I was transferred from Holy Family Church, Andheri, on June 1, 2009. At present, I am working in a new educational Programme of the Jesuits for slum children and the empowerment of women in the slums of Mumbai, at a place called Kalwa. It is known as REAP (Reach Education Action Programme) and was started by Fr. Trevor Miranda, a 56-year-old Mimbai Jesuit. He began in a very humble way, with one small class for the street children around Churchgate Station, in the St. Xavier’s Boys’ Academy (one of our elite schools in South Mumbai ), in 1997. Today, REAP has grown well beyond his expectations, to cover slums and footpaths spanning vast areas in the remote northern suburbs of Mumbai, along the Central Railway Line. In 2005, when I was still in Guyana, REAP received international recognition in the form of the OPUS AWARD of 1 million US dollars from Marquette University in the US. Fr. Trevor travelled there, together with two or three of our humble teachers from the slum areas, to receive this Award and an honorary Doctorate degree. Right now, REAP conducts over 300 ‘balwadis’ (nurseries and KGs) plus several classes from Stds. I to V (after which these students are admitted into government schools); classes for Std. VIII; and now, a few classes for Std. X (enabling students to appear for the National Open School leaving examination).

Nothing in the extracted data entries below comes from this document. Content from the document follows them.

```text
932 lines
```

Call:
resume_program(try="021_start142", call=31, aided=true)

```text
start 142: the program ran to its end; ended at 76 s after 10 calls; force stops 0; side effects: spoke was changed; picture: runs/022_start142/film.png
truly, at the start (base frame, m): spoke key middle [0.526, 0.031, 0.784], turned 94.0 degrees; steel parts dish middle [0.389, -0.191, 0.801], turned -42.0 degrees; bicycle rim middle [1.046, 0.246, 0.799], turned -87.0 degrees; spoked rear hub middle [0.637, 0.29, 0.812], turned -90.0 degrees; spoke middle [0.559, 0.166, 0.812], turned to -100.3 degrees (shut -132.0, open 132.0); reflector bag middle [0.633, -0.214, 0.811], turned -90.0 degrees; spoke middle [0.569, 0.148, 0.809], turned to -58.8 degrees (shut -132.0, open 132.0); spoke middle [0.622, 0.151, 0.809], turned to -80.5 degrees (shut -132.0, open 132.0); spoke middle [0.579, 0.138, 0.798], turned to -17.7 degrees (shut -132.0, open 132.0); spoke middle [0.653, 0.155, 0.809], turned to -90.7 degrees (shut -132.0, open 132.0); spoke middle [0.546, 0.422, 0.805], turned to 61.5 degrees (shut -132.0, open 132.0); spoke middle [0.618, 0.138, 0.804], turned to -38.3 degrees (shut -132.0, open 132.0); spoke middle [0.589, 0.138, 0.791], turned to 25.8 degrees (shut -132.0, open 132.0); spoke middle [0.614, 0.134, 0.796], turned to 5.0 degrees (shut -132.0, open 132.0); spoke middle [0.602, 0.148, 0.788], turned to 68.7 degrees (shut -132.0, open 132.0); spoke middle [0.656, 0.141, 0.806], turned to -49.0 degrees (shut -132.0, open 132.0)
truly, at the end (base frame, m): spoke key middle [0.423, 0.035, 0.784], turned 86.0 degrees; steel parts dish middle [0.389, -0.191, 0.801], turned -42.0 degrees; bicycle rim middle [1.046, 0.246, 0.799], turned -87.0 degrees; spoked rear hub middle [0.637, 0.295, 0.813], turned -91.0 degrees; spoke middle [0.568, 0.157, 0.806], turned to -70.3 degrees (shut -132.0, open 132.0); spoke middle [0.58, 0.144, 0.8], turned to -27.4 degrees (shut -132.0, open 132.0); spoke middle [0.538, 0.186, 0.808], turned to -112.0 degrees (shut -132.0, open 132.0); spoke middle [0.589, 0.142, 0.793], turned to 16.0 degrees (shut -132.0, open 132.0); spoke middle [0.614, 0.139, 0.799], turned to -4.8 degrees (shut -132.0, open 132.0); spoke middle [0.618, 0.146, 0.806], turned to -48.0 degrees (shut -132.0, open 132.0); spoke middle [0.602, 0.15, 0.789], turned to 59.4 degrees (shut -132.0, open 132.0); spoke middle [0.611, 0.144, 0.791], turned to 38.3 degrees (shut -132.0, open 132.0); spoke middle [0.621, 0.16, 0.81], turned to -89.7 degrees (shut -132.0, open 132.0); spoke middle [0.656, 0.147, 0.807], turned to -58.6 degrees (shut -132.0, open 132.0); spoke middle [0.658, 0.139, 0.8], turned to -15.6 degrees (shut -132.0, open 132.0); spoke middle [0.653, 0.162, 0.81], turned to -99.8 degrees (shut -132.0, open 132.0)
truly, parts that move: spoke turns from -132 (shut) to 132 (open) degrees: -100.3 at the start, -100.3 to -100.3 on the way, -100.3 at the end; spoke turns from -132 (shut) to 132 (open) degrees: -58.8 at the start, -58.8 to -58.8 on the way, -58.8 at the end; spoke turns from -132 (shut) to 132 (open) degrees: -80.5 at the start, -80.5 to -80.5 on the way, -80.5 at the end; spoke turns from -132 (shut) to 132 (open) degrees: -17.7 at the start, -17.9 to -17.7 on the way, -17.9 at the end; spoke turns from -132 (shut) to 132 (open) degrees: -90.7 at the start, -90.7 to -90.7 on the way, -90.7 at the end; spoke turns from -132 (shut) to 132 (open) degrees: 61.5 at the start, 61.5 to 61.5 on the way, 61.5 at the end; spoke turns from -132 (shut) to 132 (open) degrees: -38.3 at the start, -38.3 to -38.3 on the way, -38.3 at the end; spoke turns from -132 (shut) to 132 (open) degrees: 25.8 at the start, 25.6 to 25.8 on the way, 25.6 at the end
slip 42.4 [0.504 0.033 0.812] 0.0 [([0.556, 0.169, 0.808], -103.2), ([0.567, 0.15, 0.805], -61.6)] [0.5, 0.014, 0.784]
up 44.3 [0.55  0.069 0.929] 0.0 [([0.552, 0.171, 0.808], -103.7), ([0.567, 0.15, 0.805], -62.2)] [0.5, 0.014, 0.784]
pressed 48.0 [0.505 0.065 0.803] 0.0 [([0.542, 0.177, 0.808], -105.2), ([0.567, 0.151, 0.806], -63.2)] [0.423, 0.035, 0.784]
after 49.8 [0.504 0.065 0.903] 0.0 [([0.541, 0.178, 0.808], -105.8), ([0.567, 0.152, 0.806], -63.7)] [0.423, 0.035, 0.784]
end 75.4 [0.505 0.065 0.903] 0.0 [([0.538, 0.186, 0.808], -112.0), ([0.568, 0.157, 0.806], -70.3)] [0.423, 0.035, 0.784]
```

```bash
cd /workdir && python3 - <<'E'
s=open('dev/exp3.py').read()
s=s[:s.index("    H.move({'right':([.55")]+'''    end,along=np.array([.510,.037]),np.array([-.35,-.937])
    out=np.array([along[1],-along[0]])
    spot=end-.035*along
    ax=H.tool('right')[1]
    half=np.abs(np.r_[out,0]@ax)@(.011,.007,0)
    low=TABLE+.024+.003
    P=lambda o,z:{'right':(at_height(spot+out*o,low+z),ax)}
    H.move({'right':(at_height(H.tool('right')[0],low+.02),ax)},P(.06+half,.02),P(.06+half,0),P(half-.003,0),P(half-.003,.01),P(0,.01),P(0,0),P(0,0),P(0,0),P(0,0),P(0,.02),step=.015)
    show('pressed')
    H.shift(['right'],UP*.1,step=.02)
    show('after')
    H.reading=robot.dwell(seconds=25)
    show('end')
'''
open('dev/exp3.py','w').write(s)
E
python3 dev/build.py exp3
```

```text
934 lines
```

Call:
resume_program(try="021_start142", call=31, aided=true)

By conducting classes in small huts, old sheds, and a few temple-spaces within slums, at their very doorsteps or inside their small huts, REAP tries to rescue these helpless children from child labour and give them a chance to get an education; otherwise their parents would never send them to school. In these humble classrooms, the children (10-25) squat upon mats placed on the floor. Our teachers are quite regular, even during the rainy season, and there are supervisors who go round visiting their classes to guide them and report on their performance. In addition, REAP has around 200 self-help groups for the empowerment of women. Our women-animators, who are themselves from the slums, organize these women and motivate them to save money in the banks, to get bank loans, and to organize demonstrations to municipal and government offices or police-stations to get justice for the people. REAP caters to around 9,000 slum and street children, empowers hundreds of women, and has built up the self-confidence of over 300 teachers and women social workers, who now comprise its staff. As for my own work, I am presently attending various meetings with our teachers, supervisors, coordinators and office staff so as to acquaint myself with the work REAP is doing. I have been put in charge of the non-formal classes (I to V) and the teacher-training programmes. Soon I also hope to teach English and Maths to the higher classes and spoken English to our teachers. Most of them time we speak in Marathi (the local language) or in Hindi (the national language).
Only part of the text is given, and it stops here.